My ex lived in fear of the darkness, but in the end, it finally took him. He didn’t choose darkness, he just couldn’t figure out how to go to the light. And now, he can’t understand what happened to his life, and blames everyone and everything except himself. Or did….I don’t know if that’s still true. He may have come to terms with the life he chose, now that he’s fallen about as far as he could go. It gives me no happiness, no pleasure, to see him like this, but it’s his journey, I chose differently. I have considered calling him, but then I would be sticking my nose in his business. He knows he can call me, and has done so in the past.
S wanted to know why I thought I was superior because I chose the light. Superior? Hardly….But I will say that the light is far superior to the dark. I am not, just because I chose it. But what I chose? A single candle can obliterate the darkness. All of our personal power is in the light, in love. There is none in darkness and fear.
I know this from personal experience, that the universe works through love, that it brings you what you seek in the shortest way possible, once you surrender to it. Sometimes it comes from exactly the opposite direction you thought it would.
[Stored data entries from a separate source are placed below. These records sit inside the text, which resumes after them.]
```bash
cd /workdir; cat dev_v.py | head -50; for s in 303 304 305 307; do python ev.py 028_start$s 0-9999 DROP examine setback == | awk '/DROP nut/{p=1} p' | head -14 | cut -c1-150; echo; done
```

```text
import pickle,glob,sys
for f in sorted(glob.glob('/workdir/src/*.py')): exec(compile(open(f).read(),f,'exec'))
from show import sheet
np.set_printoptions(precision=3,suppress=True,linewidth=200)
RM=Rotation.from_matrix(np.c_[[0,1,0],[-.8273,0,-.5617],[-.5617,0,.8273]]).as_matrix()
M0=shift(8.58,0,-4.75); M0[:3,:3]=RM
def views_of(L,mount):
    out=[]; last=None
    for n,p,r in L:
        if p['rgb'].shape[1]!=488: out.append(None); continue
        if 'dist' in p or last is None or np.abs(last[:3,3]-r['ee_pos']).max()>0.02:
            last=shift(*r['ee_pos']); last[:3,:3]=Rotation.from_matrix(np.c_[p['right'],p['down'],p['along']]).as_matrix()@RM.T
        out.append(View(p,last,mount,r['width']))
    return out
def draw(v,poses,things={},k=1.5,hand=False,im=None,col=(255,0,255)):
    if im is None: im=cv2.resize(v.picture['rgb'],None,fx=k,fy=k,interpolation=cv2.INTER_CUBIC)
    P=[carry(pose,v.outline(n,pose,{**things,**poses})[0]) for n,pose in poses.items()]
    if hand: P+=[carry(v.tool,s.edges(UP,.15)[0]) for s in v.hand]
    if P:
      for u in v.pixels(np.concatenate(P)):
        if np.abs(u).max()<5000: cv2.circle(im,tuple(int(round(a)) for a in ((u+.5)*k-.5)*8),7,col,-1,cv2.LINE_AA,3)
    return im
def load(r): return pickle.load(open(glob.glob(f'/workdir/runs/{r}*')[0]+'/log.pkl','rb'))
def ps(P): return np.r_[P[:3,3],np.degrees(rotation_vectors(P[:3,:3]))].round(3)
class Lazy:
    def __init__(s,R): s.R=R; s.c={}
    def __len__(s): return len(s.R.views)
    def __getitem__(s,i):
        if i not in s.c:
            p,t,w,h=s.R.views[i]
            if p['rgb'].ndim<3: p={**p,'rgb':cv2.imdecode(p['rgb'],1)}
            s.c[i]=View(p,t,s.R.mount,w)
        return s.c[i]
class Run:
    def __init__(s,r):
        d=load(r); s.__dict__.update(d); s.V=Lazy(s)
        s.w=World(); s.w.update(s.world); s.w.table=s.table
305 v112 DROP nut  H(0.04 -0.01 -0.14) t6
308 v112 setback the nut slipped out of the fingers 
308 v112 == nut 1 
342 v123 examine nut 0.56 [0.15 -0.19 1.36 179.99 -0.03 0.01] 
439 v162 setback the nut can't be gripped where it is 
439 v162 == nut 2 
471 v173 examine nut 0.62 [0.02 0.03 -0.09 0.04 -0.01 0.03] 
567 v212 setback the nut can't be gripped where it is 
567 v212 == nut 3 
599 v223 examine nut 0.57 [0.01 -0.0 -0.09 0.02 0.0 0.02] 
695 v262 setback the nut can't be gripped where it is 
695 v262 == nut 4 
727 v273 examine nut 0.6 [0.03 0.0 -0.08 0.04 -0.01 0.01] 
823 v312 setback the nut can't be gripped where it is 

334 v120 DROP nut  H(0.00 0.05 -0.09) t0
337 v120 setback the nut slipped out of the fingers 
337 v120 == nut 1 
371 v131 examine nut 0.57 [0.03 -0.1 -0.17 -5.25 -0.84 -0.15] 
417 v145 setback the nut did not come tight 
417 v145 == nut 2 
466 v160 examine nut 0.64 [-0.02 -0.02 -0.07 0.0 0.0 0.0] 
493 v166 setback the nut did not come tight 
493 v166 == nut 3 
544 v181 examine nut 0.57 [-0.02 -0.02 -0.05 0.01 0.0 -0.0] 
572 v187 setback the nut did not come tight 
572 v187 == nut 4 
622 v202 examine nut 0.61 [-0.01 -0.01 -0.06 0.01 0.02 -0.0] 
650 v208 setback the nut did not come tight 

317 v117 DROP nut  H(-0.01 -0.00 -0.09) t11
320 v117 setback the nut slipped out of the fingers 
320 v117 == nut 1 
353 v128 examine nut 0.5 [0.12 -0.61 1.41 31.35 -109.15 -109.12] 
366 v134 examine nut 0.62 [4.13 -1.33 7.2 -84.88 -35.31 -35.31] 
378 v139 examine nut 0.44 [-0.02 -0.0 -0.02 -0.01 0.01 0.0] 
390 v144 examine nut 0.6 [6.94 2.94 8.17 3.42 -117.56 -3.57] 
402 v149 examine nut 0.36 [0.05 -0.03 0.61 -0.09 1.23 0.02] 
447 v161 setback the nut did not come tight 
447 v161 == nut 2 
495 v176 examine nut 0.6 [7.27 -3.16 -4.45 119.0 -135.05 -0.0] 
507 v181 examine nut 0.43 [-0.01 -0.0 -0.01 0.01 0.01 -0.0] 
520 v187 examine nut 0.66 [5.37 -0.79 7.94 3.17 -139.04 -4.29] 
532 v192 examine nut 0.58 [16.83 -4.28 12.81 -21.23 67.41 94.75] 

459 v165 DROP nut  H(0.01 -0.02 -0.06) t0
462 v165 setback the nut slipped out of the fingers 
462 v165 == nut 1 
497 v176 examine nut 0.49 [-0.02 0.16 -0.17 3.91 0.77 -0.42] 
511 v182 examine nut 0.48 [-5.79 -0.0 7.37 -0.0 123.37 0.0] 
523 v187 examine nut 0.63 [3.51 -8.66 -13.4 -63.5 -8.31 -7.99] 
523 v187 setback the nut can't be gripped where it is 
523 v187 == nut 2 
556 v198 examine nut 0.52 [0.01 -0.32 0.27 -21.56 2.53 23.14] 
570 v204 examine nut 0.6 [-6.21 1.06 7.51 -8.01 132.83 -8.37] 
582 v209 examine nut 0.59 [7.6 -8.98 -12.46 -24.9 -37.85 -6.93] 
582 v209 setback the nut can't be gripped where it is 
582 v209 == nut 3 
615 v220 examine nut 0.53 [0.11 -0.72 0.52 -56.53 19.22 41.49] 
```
This is what my book is about. How I discovered the power of unconditional love in my darkest hours. My biggest fault, I would guess, is that I try to illuminate the path for everyone, and not everyone is open to it. We each have our own path to walk, and the thing is, even if you choose the darkness….at some time you will be unable to avoid the light. It will surround you, and saturate you, and you will finally have peace.
How far have you walked for men who’ve never held your feet in their laps? How often have you bartered with bone, only to sell yourself short? Why do you find the unavailable so alluring? Where did it begin? What went wrong? And who made you feel so worthless? If they wanted you, wouldn’t they have chosen you? All this time, you were begging for love silently, thinking they couldn’t hear you, but they smelt it on you, you must have known that they could taste the desperate on your skin? And what about the others that would do anything for you, why did you make them love you until you could not stand it? How are you both of these women, both flighty and needful? Where did you learn this, to want what does not want you? Where did you learn this, to leave those that want to stay?